A Maui woman was spared detention for deportation Wednesday after a group of supporters spontaneously raised enough money to underwrite a $5,000 bond.
Minerva, a 47-year-old house cleaner originally from Oaxaca, Mexico, was able to return to Maui with her daughter, 20, and son, 8.
“There were tears in her eyes,” Honolulu immigration attorney Clare Hanusz said of her client, declining to reveal the woman’s last name, citing privacy concerns. “She was incredibly grateful. Not only did the people open their hearts, but they opened their wallets.”
About 40 supporters rallied for the single mother at the Department of Homeland Security office Wednesday morning. The woman had been ordered to appear for deportation, but she filed a request for additional time, prompting the demand for the bond.
Minerva and her family must now wait to see whether the U.S. Immigration and Naturalization Service will grant the stay.
According to Hanusz, the woman has lived and worked in the U.S. for more than 20 years, most of them on Maui. She was arrested by immigration agents in 2009 following an anonymous tip. She has no criminal history.
Hanusz said the woman lost her case in immigration court because she couldn’t demonstrate her removal would result in “exceptional and extreme hardship” on her American-born children.
“In other words, extreme poverty, lack of educational opportunity and family separation are merely forms of normal hardship. Because the kids are healthy and smart the standard could not be met,” the attorney wrote in a description of the case.
Minerva’s case is similar to a more high-profile ongoing Hawaii deportation case — that of Kona coffee farmer Andres Magana Ortiz, who is facing removal and separation from his U.S.-born children even though he has lived and worked on the
Big Island for more than
30 years.
The plight of the former Mexico resident went viral after a 9th Circuit Court judge wrote a strong opinion from the bench blasting President Donald Trump’s immigration policies and saying the deportation was unfair and heartless.
On Wednesday, when
Minerva was ordered to pay $5,000 or be immediately taken to an INS detention facility, the family was crestfallen because it was beyond what they could pay, Hanusz said.
“It seemed to affect her daughter the most. She broke down at that point,” she said.
But the group outside responded generously, raising even more funds than necessary. The Rev. Cheol Kwak, pastor of Harris United Methodist Church in Honolulu, stepped up to pay the bond.

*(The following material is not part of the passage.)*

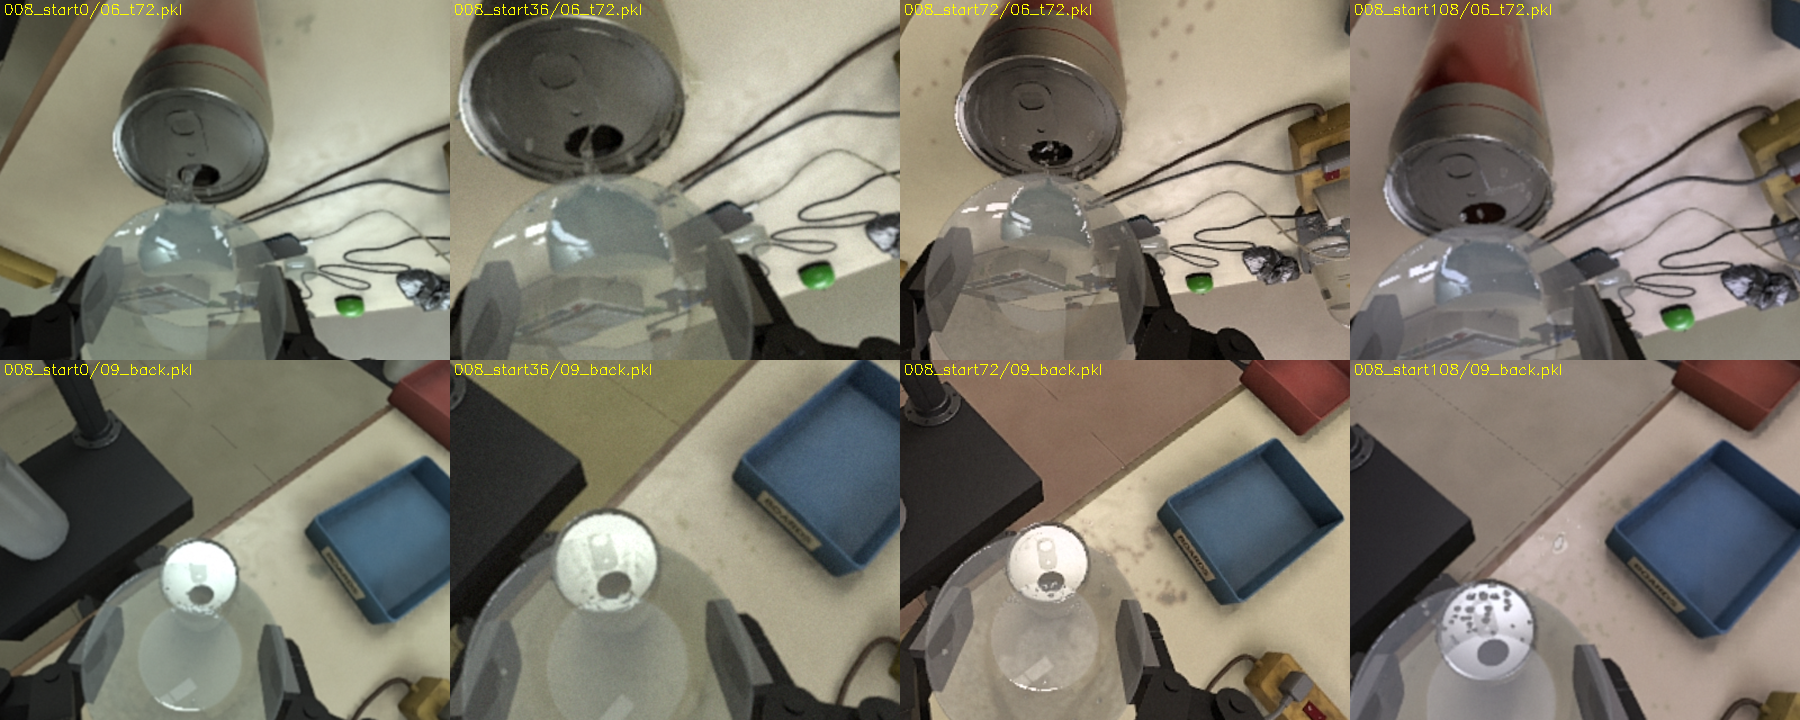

Supporters, including members of Hawaii J20+ and the Harris church, demonstrated in front of the Homeland Security building on Ala Moana Boulevard, carrying signs that declared, “No Attacks on Immigrants!” “Dissent Is Patriotic” and “Immigrants &Refugees Welcome.”
Coffee farmer Magana
Ortiz, meanwhile, is reportedly facing deportation today unless he wins a reprieve.
That could happen, as headlines drew some powerful allies in the form of Hawaii’s congressional delegation, which formally asked Homeland Security Secretary John Kelly to intervene.